Esta época de la civilización pingüina es examinada especialmente desde el punto de vista de la historia del nuevo régimen liberal y expuesta tomando como punto de apoyo tres episodios: el primero («Chatillon») no es otra cosa que la aventura del general Boulanger; el segundo («El negocio de las ochenta mil balas de heno») narra los clamorosos acontecimientos del asunto Dreyfus (quien está representado con el nombre de Pyrot, mientras que Colomban es Zola, y otros nombres imaginarios indican al ministro Méline, Waldeck-Rousseau, etcétera); el tercero («Madame Cérés») ex­plica las intrigas de las camarillas de polí­ticos, de la alta banca y de los hombres de negocios, los cuales desembocan inespera­damente en una guerra (es decir, en la con­flagración europea de 1914, claramente pre­vista por France). Finalmente, el libro oc­tavo, con el doble título de «Los tiempos futuros, la historia sin fin», expone en cua­dros rápidos el último desarrollo de la so­ciedad capitalista, las revoluciones colectivistas, las guerras, la vuelta a la barbarie y los nuevos períodos de civilización, que repiten los antiguos errores a los cuales la humanidad parece estar perpetuamente con­denada.

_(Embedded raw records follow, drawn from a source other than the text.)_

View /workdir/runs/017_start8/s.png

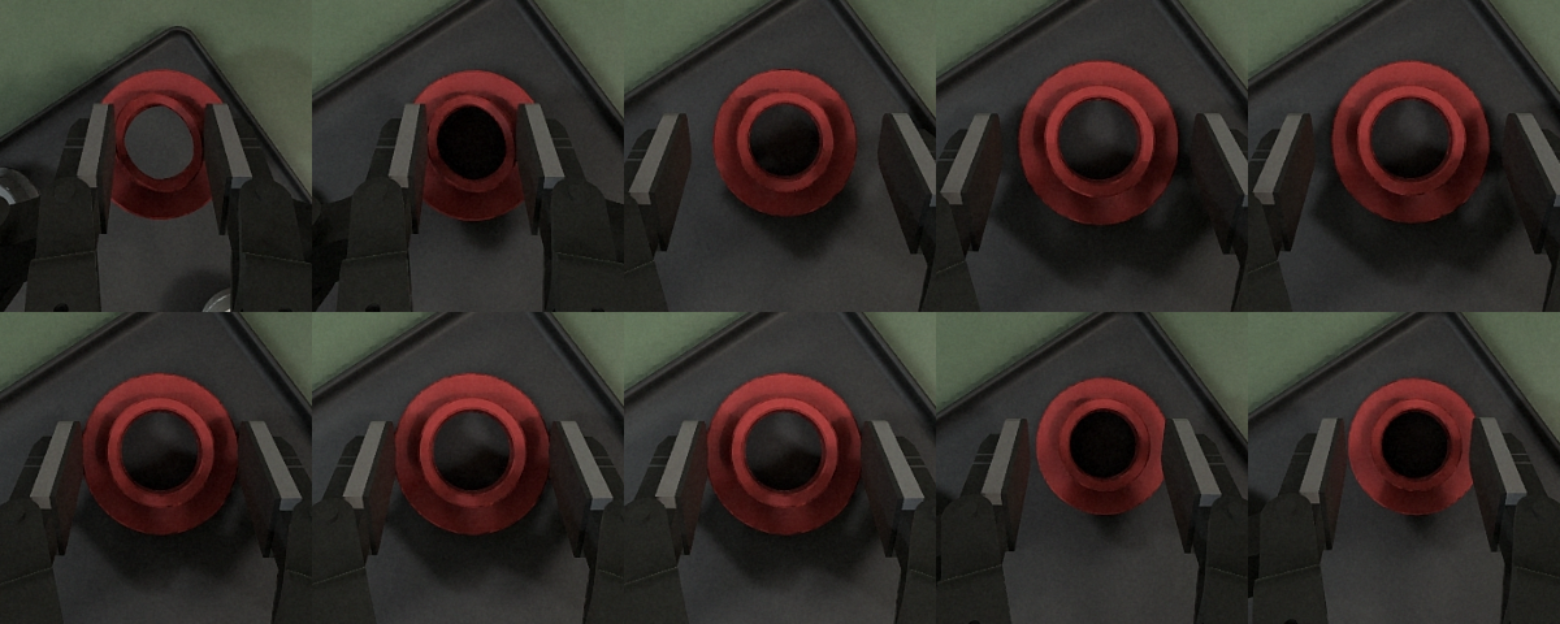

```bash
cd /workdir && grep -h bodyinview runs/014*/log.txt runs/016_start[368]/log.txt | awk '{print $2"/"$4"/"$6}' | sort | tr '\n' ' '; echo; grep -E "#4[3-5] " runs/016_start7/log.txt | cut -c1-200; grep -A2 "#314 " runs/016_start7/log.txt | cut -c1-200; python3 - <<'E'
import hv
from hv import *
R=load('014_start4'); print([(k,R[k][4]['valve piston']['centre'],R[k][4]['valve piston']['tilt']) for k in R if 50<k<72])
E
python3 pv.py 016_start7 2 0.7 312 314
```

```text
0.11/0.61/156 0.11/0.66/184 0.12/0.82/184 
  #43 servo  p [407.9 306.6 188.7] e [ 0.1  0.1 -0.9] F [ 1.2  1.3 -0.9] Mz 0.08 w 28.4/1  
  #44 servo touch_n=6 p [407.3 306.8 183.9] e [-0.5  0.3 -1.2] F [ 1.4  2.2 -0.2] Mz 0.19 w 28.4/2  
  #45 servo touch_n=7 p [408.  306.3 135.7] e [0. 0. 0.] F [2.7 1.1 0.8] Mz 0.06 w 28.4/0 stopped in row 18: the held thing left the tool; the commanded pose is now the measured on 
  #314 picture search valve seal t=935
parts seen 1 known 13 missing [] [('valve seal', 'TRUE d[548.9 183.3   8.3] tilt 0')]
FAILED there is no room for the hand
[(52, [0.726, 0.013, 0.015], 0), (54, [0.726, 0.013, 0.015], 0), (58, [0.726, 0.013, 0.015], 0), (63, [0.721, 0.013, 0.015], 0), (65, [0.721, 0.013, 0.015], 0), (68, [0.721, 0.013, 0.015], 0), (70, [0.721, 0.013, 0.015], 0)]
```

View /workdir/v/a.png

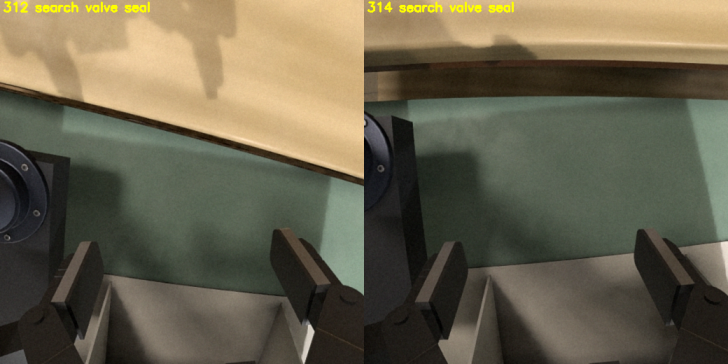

Inspirándose en toda una serie de obras satírico-utópicas (basta recordar a Swift y al Rabelais de la Isla sonante (v.), recordada incluso por el título), France ha intentado en esta obra nada menos que la sátira de toda la civilización occidental. Su maliciosa erudición, el brío epigramático del estilo, el gusto por las paradojas inteligentes, contribuyen a crear sabrosísimos cuadros de vivo colorido, pero el libro, conducido con excesiva rapidez, revela a menudo un cierto cansancio de inspiración y sólo pa­rece vivir en episodios aislados, en algunas figuras dibujadas con positivo acierto. Es fácil observar cómo el escepticismo sobre la verdadera naturaleza de nuestra civilización y el juicio pesimista sobre el eterno carác­ter del hombre, que forman la base de toda la filosofía de France, se ponen de relieve en esta obra de una manera exasperada; por otro lado va afirmándose aquella nueva mentalidad revolucionaria que llevará, a no tardar, al viejo maestro a adherirse a la revolución comunista del 1917-1919.